Catherine talked about how she would not have the confidence to come forward and complain about a service or make people aware of her issues. It was a call to action for people to redouble their efforts to understand who they aren’t hearing from and seek them out.
2. Ozzy Anwar, Policy Advisor at MoJ, Interview.
As I mentioned above this was a masterclass in platforming someone who wouldn’t normally have the opportunity or ability (yet) to speak at an event like this.
Ozzy spoke compellingly about his history of being in and out of prison and about the opportunities he has had through being a person with lived experience working in policy delivery.
He spoke about how we can be better at welcoming in this experience, and about what value it adds. It was really great and Ozzy got the biggest round of applause I’ve ever heard at a conference. I hope he continues to thrive.
3. Building Sustainable Communities, Imran Hussain
I love hearing Imran talk about communities because I always learn a lot and also come away with several soundbites that I can steal!
I particularly liked the point above “Communities are an organisational hack” which I will definitely be using more in the next few weeks.
4. Quick consultation, Andrew Knight
Finally Andrew ran a consultation with attendees about a framework for policy design skills. We only had a few minutes to add thoughts and questions to large printouts and it was all a bit rushed, but looking around I saw lots of people participating an I’m sure Andrew came away with a lot of useful info.
Towards the next decade of digital public service reform, Paul Maltby, Department for Levelling Up Housing and Communities
I previously worked with Paul so it was interesting to hear his talk here, it covered a lot of examples of work that’s been happening either within DLUHC or in the sector, and even included examples that we funded as part of the Local Digital Fund (shoutout to Local Gov Drupal).

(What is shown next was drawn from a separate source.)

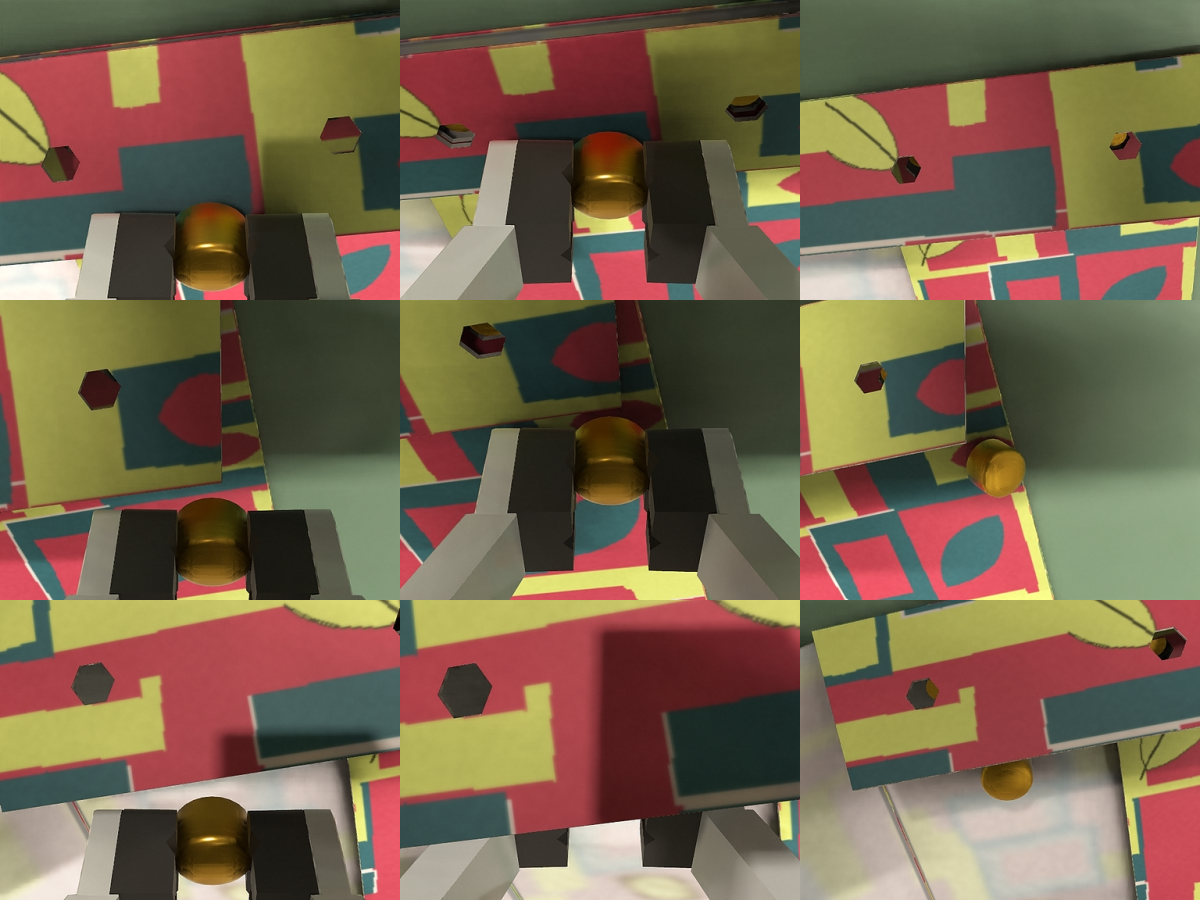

The thing that people seemed to pick up on was Paul’s ‘agile manifesto’ for the future of public service digital reform. While there are some things here that I agree with, others are a little more problematic.
- Horizontal community building over Broadcasting — YES.

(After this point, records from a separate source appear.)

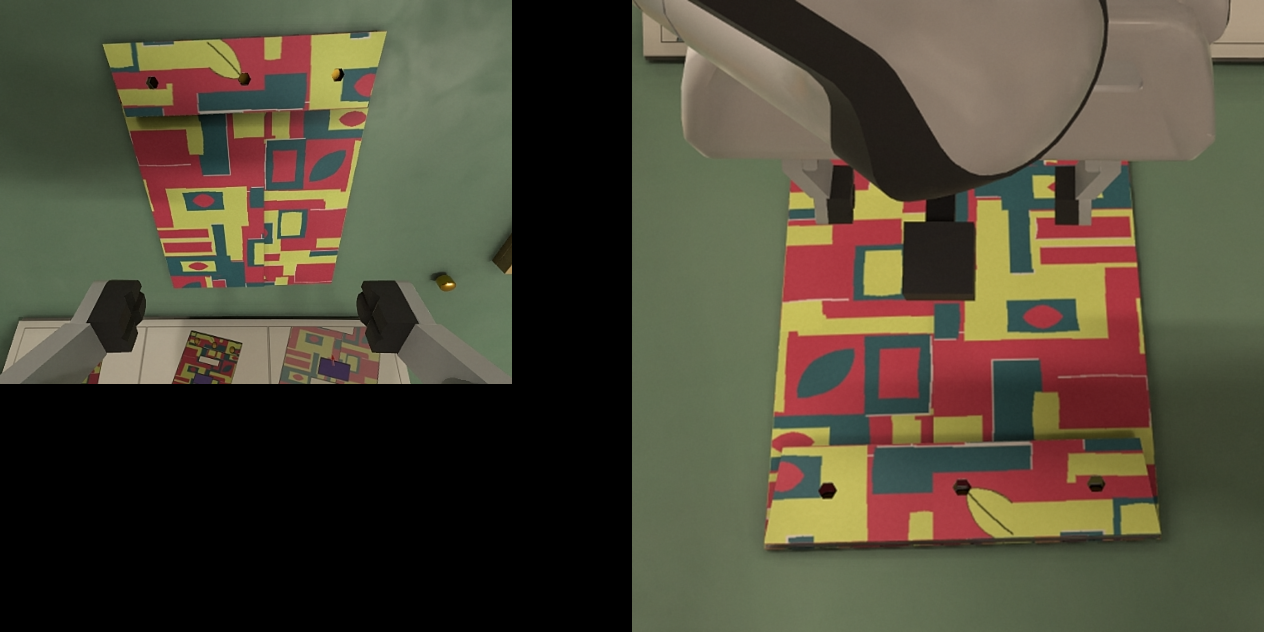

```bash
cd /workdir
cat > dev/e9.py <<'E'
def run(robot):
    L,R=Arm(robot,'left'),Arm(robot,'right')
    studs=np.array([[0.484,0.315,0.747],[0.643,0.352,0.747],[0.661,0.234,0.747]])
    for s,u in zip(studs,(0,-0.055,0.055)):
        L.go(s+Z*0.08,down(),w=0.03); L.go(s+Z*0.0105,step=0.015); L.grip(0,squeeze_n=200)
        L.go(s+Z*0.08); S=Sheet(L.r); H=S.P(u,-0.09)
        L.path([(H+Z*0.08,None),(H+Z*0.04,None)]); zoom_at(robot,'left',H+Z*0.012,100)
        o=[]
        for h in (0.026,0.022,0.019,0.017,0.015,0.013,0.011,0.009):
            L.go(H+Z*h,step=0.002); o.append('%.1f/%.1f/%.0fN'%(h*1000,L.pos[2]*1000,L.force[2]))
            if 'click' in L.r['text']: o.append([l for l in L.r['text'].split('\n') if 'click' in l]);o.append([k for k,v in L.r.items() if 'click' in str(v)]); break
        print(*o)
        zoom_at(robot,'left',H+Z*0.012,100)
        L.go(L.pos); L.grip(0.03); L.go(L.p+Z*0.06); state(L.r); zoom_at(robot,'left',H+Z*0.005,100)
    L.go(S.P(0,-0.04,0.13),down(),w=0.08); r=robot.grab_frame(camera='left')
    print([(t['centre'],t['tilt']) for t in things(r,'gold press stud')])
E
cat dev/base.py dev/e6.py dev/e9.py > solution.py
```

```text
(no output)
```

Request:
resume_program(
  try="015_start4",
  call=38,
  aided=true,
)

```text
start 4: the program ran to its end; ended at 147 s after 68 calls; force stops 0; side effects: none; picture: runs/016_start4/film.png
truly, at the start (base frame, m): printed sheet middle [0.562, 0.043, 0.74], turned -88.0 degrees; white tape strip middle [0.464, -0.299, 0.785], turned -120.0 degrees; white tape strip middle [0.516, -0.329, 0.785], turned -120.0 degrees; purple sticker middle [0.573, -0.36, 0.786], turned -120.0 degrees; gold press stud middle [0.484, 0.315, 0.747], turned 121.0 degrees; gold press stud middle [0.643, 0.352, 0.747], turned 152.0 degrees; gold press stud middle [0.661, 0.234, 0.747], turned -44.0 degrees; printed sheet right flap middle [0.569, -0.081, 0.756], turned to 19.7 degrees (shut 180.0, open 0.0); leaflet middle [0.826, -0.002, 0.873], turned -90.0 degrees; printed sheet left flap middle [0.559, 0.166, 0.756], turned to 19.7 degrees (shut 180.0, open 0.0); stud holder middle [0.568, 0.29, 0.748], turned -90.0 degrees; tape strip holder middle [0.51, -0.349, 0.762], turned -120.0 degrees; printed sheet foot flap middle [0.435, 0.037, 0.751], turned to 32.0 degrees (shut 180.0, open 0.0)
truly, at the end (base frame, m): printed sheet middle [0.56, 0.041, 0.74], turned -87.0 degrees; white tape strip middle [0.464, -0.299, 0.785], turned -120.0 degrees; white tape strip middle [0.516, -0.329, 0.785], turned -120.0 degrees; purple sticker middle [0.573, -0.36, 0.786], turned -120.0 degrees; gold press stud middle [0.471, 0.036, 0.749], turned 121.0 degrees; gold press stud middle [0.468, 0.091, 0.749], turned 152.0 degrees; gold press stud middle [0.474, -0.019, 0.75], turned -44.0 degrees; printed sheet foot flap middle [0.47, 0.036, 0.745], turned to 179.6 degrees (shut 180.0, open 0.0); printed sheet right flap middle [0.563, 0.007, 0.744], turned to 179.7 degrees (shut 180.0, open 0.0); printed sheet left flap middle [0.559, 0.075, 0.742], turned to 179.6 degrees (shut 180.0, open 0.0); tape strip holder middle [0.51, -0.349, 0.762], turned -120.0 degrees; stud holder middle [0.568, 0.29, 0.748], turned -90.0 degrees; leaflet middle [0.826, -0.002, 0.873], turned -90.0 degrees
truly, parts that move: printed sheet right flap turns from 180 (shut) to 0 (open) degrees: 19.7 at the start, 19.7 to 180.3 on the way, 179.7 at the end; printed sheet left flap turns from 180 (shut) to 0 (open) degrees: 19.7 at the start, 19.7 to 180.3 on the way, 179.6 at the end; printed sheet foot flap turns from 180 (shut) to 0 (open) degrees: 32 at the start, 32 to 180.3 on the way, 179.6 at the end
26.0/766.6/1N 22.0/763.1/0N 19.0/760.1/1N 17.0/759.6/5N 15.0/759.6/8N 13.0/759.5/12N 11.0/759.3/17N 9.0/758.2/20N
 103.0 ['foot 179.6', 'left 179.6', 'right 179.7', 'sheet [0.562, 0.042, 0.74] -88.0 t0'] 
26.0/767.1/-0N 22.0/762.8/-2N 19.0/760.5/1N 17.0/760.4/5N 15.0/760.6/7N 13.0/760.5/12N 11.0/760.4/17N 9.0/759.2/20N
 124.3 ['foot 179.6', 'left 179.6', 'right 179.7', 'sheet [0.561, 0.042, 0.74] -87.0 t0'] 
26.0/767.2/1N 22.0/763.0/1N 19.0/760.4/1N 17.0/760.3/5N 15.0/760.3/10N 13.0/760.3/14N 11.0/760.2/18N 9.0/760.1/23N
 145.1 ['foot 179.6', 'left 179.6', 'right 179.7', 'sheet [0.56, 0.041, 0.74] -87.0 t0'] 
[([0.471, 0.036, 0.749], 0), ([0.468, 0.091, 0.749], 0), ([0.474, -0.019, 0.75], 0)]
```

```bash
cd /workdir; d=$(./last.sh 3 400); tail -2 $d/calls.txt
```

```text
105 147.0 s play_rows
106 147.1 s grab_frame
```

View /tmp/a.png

- Services that enable others to build services over Services for end users- Yes, maybe, I can see this.
- Machine learning service improvements over Dashboards — Ah, now I’m not so sure.
I’m not advocating for dashboards here (because honestly for the most part dashboards are UGH) but the wording here isn’t necessarily clear and there is the possibility that this places the emphasis on efficiency rather than insight to improve outcomes for users. Machine learning to shortcut insight and free others up to do more analysis? Yes. Machine learning to make services more efficient and save money or reduce headcount (particularly thinking about Local Government colleagues here) probably not.
Rehearsing sustainable futures: using critical service design to tackle highly complex challenges with local actors, Dr Lara Salinas (Service Futures Lab), Tom Taylor (Southwark Council), Marion Lagedamont, (University of the Arts London)
This was my first workshop of the conference and it was a really interesting (if whistlestop) walk through using participatory methodology. It was fun, creative and thought provoking and I got to work with some entirely new people to build a response to a particular challenge around food availability.
Design Culture that delivers, Martin Jordan (German Digital Dervice) and Kara Kane (incoming Head of Profession, Design, GDS)
“The big thing is supported by the tiniest thing… we need a range of building blocks.”
Another workshop! In this session we talked trough what is needed to make organisations a great place for design to thrive. It was useful to go through some actual scenarios and there was a good structure to help us think through this.
Our table had a little difficulty understanding the differences between barriers/challenges and symptoms which meant we fell a little behind, but it was good to reflect on this more after the session.
The team also provided examples of things you can do to build an inclusive design culture, sized as building blocks which was great (and it included things like stickers and posters as well as assurance practices — small to very large blocks) which was useful to see.